I would draw from this the lesson that no situation is hopeless. God never abandons those he has called to follow him. sometimes those he has called turn away and bring suffering and tragedy upon themselves. Sometimes communities and nations turn away and we witness breakdown in social order such as we see in our own day. But, as we are reminded each time we celebrate communion, God never abandons us. There may be hard lessons to learn. We may as individuals or as communities have to repent, to acknowledge that we have failed, that we have forgotten the Lord, that we have not given him the priority in the way we order our lives. I am not saying God inflicts the suffering; rather we bring it upon ourselves; it is the fruit of our own disorder.

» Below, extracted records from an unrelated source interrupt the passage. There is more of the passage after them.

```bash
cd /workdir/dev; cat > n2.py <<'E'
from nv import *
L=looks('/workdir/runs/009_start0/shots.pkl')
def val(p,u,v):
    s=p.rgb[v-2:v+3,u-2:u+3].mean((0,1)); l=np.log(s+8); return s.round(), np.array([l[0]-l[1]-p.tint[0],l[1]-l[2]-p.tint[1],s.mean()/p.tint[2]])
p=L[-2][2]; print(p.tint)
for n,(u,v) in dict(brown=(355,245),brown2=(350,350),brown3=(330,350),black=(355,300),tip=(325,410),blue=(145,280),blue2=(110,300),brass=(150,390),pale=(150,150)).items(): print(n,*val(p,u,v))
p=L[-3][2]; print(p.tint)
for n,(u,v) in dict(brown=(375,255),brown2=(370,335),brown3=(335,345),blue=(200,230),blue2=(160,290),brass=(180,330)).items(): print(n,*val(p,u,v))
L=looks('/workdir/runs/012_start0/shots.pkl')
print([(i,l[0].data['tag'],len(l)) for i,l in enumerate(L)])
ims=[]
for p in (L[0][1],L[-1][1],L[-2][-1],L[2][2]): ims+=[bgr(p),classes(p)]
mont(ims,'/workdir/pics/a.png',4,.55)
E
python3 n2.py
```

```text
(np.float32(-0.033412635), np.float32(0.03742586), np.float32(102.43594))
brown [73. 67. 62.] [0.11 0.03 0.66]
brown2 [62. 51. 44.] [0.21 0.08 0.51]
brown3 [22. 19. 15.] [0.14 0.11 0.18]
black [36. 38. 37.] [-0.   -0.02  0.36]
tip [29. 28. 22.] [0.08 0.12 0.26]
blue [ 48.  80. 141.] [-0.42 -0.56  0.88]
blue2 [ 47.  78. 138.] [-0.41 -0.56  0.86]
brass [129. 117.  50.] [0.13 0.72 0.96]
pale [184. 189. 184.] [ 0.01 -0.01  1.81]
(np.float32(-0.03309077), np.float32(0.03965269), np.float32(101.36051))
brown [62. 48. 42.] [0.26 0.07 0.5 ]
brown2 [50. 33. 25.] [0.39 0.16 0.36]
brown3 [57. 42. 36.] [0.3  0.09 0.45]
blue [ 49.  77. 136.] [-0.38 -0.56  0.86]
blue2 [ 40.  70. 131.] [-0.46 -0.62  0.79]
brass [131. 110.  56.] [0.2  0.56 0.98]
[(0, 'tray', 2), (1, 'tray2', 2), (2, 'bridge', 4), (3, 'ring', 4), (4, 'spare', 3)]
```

As I said, in the coming weeks we will be reading the unfolding story of the deliverance of the People of Israel from their bondage in Egypt. Even as God lead them out of Egypt, as he gave them the Law on Mount Sinai and lead them through the desert, there were time of disobedience, times when the people resented what God was doing and even harked back to the security of their days of slavery, demanding ‘Why did you bring us out into this desert to die? We had plenty to eat in Egypt.’ But the God of the Exodus stayed with them, through all their suffering and pain, their resentment and disobedience, and brought them into the land he had promised.
In our own experience, in our own journey through life, there are times when God’s word to us is one of comfort and encouragement; times also when God’s word to us is one of reproof and condemnation and we can resent it and the messenger. But God is always there and his abiding purpose for us is good.
May we as individuals and as a community draw comfort from his encouragement and respond to his correction, that we may walk in his paths and in them find our peace.